苏子健催促他快说!这一回,温雨辰真的快哭了,“司徒我没办法啊。”

“什么没办法?”

“冯、冯果约林遥见面,林遥答应了他了。”

电话那端沉默了片刻,随即,司徒不悦的声音传来,“约在哪里?几点?”

“约在冯果的别墅,林遥说换完药就过去。”

“你拖住林遥,我去会会冯果。”

温雨辰只嗯了一声,电话就被苏子健抢了过去挂断、关机。温雨辰眼泪汪汪地看着苏子健:“我忘了说林遥手机没电。那个,你们会杀我么?”

苏子健眼角抽了抽,愣是不知道怎么威胁温雨辰好了。只能又把胶带粘住了温雨辰的嘴,带着他回到了关押林遥的小屋。

这个时候,林遥已经醒了过来。听见有两个人的脚步声进来,马上问:“雨辰?”

温雨辰急促的嗯嗯起来,结果被苏子健狠狠踹了一脚。即便如此,也足够让林遥确定那人就是温雨辰,太好了,他还活着。

既然温雨辰无事,林遥也没必要束手待毙。他笑道:“苏子健,姚志被杀当晚,骗他下车的人就是你吧。”

“证据呢?林警官。”苏子健再也不是那个普通的医生,口气张狂乖戾,令人厌恶。

林遥不气不恼地说:“你是罪犯,在最后关头往往要个证据。为什么?因为你害怕!你害怕我们正握了证据置你于死地。很不巧,我们不但有指证你的证据,还有指正管家翁叔的证据!”

“林警官,您多虑了。”管家翁叔还是那么彬彬有礼。

林遥冷笑一声。说道:“我一直纳闷,杀了张馨的凶手为什么不给张馨来一棍子,打昏或者打死了事?明明姚志和王铮的致命伤都是在头部,怎么到了张馨案就换了路数?来,我帮你回忆一下。”

张馨案,案发过程再现:翁叔假扮成病弱老人等待猎物上钩,张馨不幸地成了他的猎杀对象。他骗张馨到了车里,威逼张馨,并用绳子和胶带限制了张馨的自由。他开车带着张馨到了第一案发现场。他一只手抓着张馨,推倒在地上。老人的身体并不像年轻人那样灵活,翁叔只能在短时间内爆发出仅有的一点力气杀了张馨。

从这里开始,就是林遥等人曾经怀疑过的问题。凶手为什么没有直接使用凶器击打死者的头部?

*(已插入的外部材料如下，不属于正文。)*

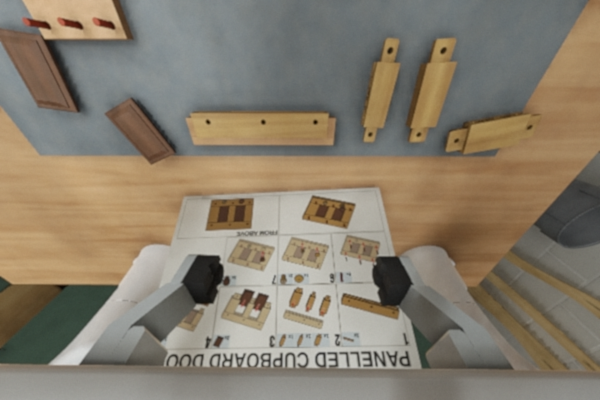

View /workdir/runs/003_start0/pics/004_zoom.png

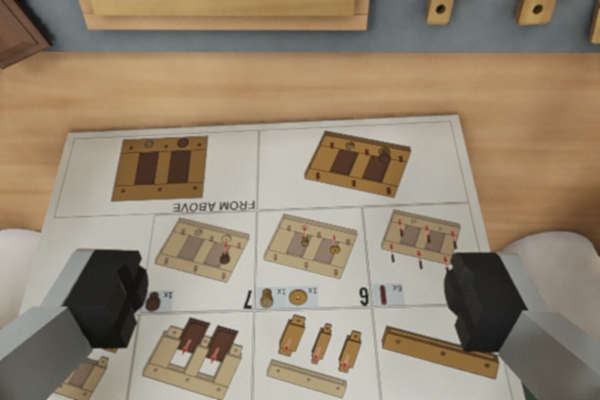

林遥说:“我可以想像的出来。你骑在张馨的身上,一个膝盖死死压着孩子的肚子,左手拿着刀杀人。你的右手始终处于无作用状态。换句话说,你选择十二岁的孩子,没有使用凶器殴打死者头部,是因为你的右手没有力气。你能用的只有一张左手。说的再清楚点,你唯一能用上力的左手一直抓着张馨,压根没机会那凶器打她的脑袋。翁叔,你还记得我第一次绑架的那天晚上么?司徒到冯果别墅闹了一阵子,无意间捏了你的右肩,冯果说你的右肩有老毛病,没力气,甚至抬高都很难。当时,司徒就几乎断定了你就是杀了张馨的凶手。”

“但是你们同样没证据。”翁叔不疾不徐地说。

“不要以为这个世界上真的存在完美犯罪,你们还差得远。”林遥冷静地躺在集装箱上,虽被绑着,却不见丝毫的慌乱,他说:“苏子健,你偷了韩栋的裤子和鞋,并在现场留下一滴韩栋经常注射的药物。经过我们的痕迹学家鉴定,那一滴药物并不是从针头滴落,而是从大口原装瓶小心翼翼被滴下来的一滴。只要我们在涉案人范围内调查一下,案发前几天有谁接触过或者是经手过这种药物,凶手马上就会浮出水面。不要得意了苏子健,我们早就排除了韩栋,剩下的可能性只有你。谁让你是医生呢,我们几乎既不用调查就可以确定凶手是你,况且,你最有便利偷到韩栋的裤子和鞋。”

“胡说!”苏子健大喊大叫起来,“这算什么证据?”

“法盲啊?”林遥耻笑道,“是不是证据你没有权利决定,我的权利只是把证据呈上法庭,由法官判断。我当警察这么多年,你猜猜,是我说的准,还是你的怀疑准?”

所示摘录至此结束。